George Tofaris

We are studying basic cellular pathways that could inform the development of targeted biological therapies in neurodegenerative and neurogenetic disorders. To this end, we use Drosophila models and iPSc-derived neurons to identify cellular perturbations in response to expression of toxic proteins implicated in neurodegeneration and a range of biochemical assays to understand underlying mechanisms.

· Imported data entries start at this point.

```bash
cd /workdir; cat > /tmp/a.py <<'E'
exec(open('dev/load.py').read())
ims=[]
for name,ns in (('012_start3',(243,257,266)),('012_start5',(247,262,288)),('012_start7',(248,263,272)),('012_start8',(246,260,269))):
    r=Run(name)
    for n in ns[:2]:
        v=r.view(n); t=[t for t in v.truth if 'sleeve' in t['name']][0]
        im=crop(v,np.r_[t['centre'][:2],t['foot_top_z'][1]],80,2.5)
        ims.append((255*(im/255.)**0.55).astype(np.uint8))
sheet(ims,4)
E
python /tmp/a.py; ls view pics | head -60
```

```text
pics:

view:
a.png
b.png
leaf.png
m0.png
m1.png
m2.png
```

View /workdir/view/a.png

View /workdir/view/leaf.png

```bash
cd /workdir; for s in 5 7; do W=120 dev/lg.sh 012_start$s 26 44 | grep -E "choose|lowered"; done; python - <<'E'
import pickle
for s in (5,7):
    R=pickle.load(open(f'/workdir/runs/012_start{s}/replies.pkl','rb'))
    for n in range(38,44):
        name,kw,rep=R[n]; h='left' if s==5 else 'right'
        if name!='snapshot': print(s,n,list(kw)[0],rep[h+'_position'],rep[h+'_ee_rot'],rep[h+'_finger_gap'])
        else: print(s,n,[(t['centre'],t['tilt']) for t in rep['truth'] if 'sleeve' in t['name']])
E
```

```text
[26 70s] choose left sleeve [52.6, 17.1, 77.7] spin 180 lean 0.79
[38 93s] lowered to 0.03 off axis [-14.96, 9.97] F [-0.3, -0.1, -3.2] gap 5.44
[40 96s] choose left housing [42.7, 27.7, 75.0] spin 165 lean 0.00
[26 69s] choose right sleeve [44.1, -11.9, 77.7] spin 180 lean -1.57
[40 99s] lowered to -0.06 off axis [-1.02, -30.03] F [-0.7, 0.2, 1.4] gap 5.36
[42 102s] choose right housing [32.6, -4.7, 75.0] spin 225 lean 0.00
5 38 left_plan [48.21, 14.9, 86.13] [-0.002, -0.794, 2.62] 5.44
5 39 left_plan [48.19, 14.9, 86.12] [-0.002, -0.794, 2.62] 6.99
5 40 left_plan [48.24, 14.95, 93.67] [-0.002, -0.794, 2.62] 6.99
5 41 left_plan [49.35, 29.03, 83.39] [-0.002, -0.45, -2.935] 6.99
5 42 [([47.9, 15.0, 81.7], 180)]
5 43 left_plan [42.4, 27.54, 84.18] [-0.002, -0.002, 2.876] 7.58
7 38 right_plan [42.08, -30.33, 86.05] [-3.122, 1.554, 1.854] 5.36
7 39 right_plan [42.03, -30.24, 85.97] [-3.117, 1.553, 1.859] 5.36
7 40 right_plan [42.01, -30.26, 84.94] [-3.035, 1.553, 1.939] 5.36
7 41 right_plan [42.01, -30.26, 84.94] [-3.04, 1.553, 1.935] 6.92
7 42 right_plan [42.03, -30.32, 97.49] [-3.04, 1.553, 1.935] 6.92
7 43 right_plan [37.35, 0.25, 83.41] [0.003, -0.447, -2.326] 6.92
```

Of particular interest to our group is the study of ubiquitin-dependent lysosomal degradation pathways. It is now well established that transport of proteins or organelles to lysosomes and their subsequent degradation is especially relevant to Parkinson’s disease. An important signalling cascade in this pathway is the conjugation of a ubiquitin chain to protein-substrates or organelles such as mitochondria.  This is a three-step catalytic process, involving a ubiquitin activating enzyme E1, a ubiquitin conjugating enzyme E2 and a ubiquitin ligase E3. There are more than 650 E3s, which regulate substrate specificity and different types of ubiquitin chains, which determine the cellular fate of the ubiquitinated substrates.

We first demonstrated that α-synuclein is ubiquitinated in Lewy bodies and subsequently identified Nedd4 as a critical E3 in α-synuclein trafficking and toxicity. More recently we showed that in human brain, the expression of the deubiquitinase Usp8 is increased in dopaminergic neurons with Lewy bodies, opposing α-synuclein clearance and increasing its toxicity in the Drosophila model.  Because the cellular accumulation of α-synuclein is causatively linked to neurodegeneration, our findings suggest novel mechanistic insights into the pathogenesis of Parkinson's and related diseases, which are the focus of current studies.

We are also interested in the role of mitochondrial dysfunction in  hereditary forms of neurodegeneration and the study of circulating exosomes as potential markers for Parkinson's disease stratification.